= 11 USC Section 1113 – Rejection of collective bargaining agreements =

U.S. bankruptcy coed

', “Rejection of Collective Bargaining Agreements,” codifies under what circumstances collective bargaining agreements may be rejected in a Chapter 11 Bankruptcy.

When a company seeks to reject or modify a collective bargaining agreement, this section of legislation clarifies the circumstances under which such agreements may be rejected.

Section 1113(b) and (c) generally require the following steps:
- The debtor must make a proposal to the union to modify the collective bargaining agreement anytime after filing a petition and before an application seeking rejection of the agreement.
- The proposal must be based on the most complete and reliable information available at the time of the proposal.
- The proposed modifications in employees' benefits and protections are those necessary to permit the reorganization of the debtor.
- The proposed modifications must assure that all creditors, the debtor and all of the affected parties are treated fairly and equitably.
- The debtor must provide the union with such relevant information as is necessary to evaluate the proposal.
- The debtor must meet at reasonable times with the union between the time of the making of the proposal and the hearing on the application to reject the collective bargaining agreement.
- The debtor must confer in good faith with the union in attempting to reach mutually satisfactory modifications of the agreement.
- The union must have refused to accept the debtor's proposal without good cause.
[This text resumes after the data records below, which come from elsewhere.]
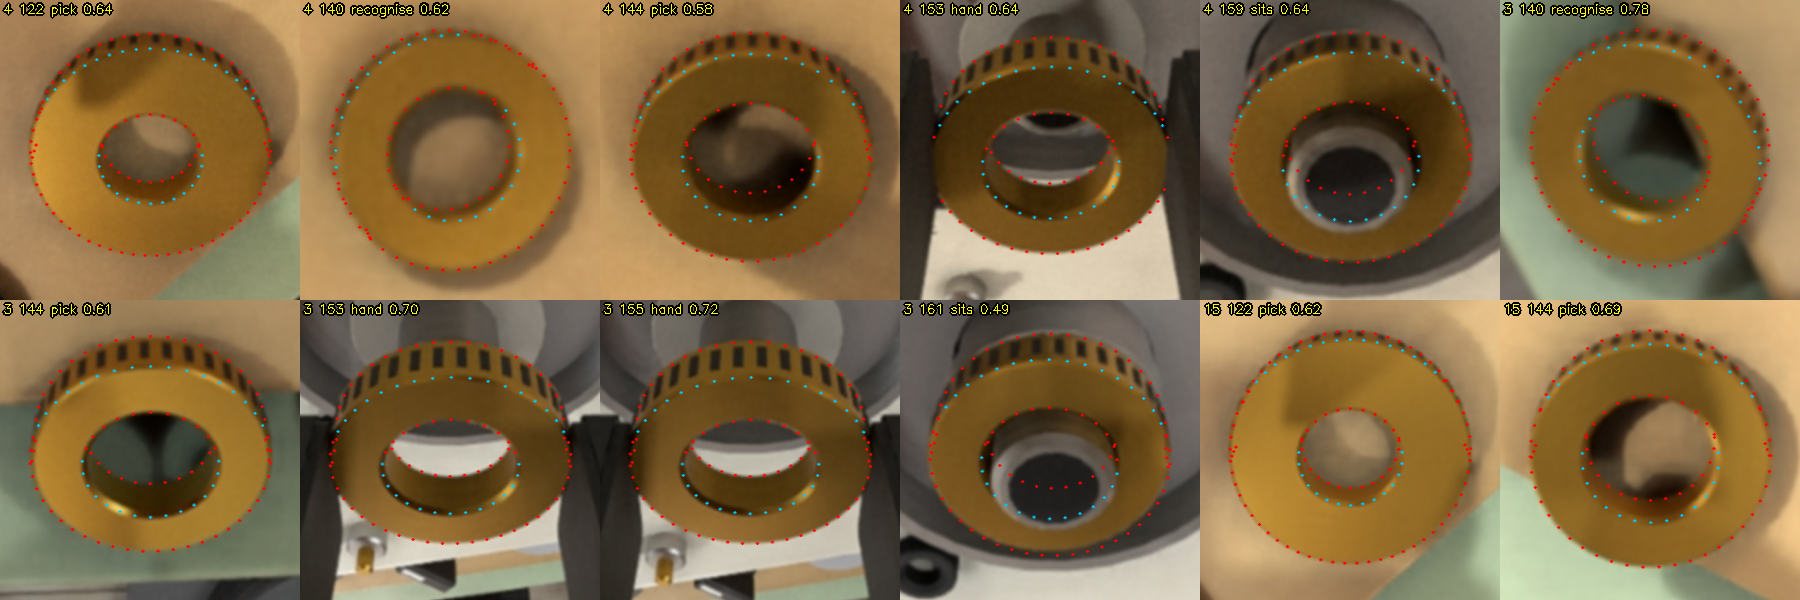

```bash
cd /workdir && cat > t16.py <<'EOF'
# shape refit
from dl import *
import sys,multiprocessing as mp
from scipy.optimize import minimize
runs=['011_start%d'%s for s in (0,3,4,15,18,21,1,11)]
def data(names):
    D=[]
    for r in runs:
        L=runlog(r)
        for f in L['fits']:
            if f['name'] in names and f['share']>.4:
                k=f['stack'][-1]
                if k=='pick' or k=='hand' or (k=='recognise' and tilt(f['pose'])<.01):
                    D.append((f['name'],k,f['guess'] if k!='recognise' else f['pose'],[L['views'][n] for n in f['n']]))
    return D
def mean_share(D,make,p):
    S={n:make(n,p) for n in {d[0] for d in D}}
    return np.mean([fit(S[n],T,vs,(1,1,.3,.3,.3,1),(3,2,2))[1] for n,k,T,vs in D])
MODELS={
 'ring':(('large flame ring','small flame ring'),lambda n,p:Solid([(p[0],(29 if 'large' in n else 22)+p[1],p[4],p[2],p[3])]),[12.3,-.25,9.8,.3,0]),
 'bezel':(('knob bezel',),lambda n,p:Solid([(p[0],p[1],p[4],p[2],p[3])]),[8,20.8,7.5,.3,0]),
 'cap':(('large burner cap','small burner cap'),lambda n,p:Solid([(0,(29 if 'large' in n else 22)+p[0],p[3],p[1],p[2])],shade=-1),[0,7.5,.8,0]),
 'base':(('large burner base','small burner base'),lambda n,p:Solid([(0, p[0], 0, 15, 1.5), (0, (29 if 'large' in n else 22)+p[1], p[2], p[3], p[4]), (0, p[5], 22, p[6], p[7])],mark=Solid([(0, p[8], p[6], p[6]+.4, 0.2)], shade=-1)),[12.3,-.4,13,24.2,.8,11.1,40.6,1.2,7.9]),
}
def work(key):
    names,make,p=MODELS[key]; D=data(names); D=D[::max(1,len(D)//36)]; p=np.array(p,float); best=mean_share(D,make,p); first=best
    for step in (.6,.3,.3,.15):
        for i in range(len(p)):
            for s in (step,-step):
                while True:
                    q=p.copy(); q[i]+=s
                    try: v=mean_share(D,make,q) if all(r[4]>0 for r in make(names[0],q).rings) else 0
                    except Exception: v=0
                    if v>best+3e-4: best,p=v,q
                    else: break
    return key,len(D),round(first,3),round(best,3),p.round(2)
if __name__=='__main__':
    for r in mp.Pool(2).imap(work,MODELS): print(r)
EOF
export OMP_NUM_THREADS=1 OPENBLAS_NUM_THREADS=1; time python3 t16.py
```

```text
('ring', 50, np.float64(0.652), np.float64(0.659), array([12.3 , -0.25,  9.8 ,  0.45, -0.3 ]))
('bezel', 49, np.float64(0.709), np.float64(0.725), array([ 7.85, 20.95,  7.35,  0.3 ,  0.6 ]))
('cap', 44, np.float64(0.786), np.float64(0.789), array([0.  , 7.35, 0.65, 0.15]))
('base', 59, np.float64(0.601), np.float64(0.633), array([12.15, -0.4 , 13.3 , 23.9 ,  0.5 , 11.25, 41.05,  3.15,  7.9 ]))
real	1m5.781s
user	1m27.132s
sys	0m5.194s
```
The balance of equities clearly favors the rejection of the collective bargaining agreement.

== History ==
Congress enacted Section 1113 favoring voluntary solutions in response to NLRB v. Bildisco & Bildisco, where the Supreme Court concluded that a debtor could reject a collective bargaining agreement without engaging in collective bargaining and that such unilateral alterations by a debtor would not violate the National Labor Relations Act.

== Explanation ==
However, even with §1113, rejection of a collective bargaining agreement is allowed under this specific procedure.

Once in bankruptcy, a debtor may file a motion to reject the collective bargaining agreement any time, provided that the debtor first fulfills its obligation to make a proposal to the union regarding "necessary" modifications to the collective bargaining agreement, provides the union with relevant information necessary to evaluate the proposal, and makes a good-faith effort to meet and confer with the union regarding the proposal.

The procedure must be followed exactly; the court must schedule a hearing within 14 days following the filing of a motion to reject the collective bargaining agreement, but this may be extended. The court is required to rule on any motion for rejection within 30 days after the commencement of a hearing unless otherwise agreed by the parties. Until court approval of the rejection of the collective bargaining agreement, the debtor must comply with all of its provisions. If the court does not issue a timely ruling, the debtor may terminate or alter the provisions of the agreement pending court action.

The court also may authorize the debtor to implement "interim changes in the terms, conditions, wages, benefits or work rules provided by a collective bargaining agreement" if those changes are "essential to the continuation of the debtor's business or in order to avoid irreparable damage to the estate."

The debtor's rejection of the collective bargaining agreement does not terminate the debtor's duty to bargain with the union under the NLRA.
Even if a bankruptcy court permits the debtor to reject the entire collective bargaining agreement, the debtor may unilaterally implement only those changes in employment contracts contained in its §1113 proposal to modify the agreement.

Terms and conditions unaffected by the debtor's §1113 proposal may not be changed unilaterally without exhausting the NLRA's bargaining requirements.

== Law ==
Under the NLRA, the employer may unilaterally change working conditions after reaching a legitimate impasse in bargaining, and may then implement only those changes that were reasonably contemplated within the proposals that the union had rejected in good faith bargaining.

Courts have recognized the employees' right to strike in situations where debtors have obtained court orders rejecting collective bargaining agreements under §1113, except that an arbitration agreement may be enforced via injunction where the underlying collective bargaining agreement has a mandatory grievance arbitration procedure and the strike is triggered by issues subject to this mandatory arbitration procedure.

A debtor must propose only "those necessary modifications in the employees' benefits and protections that are necessary to permit the reorganization of the debtor ..."

The legislative history of §1113 strongly suggests that "necessary" should not be equated with "essential" or bare minimum.

Finally, where the debtor's collective bargaining agreement contains a successorship clause and a buyer may be waiting in the wings, the debtor may seek to have the collective bargaining agreement voluntarily modified or rejected before the sale of assets is consummated.

The asset buyer may wish to consider insisting on relief from any such obligation, especially if the purchaser intends to continue operations as a successor under the NLRA.
Even in bankruptcy, a company will remain bound by the terms of its collective bargaining agreement unless and until it obtains relief pursuant to the procedures set forth above.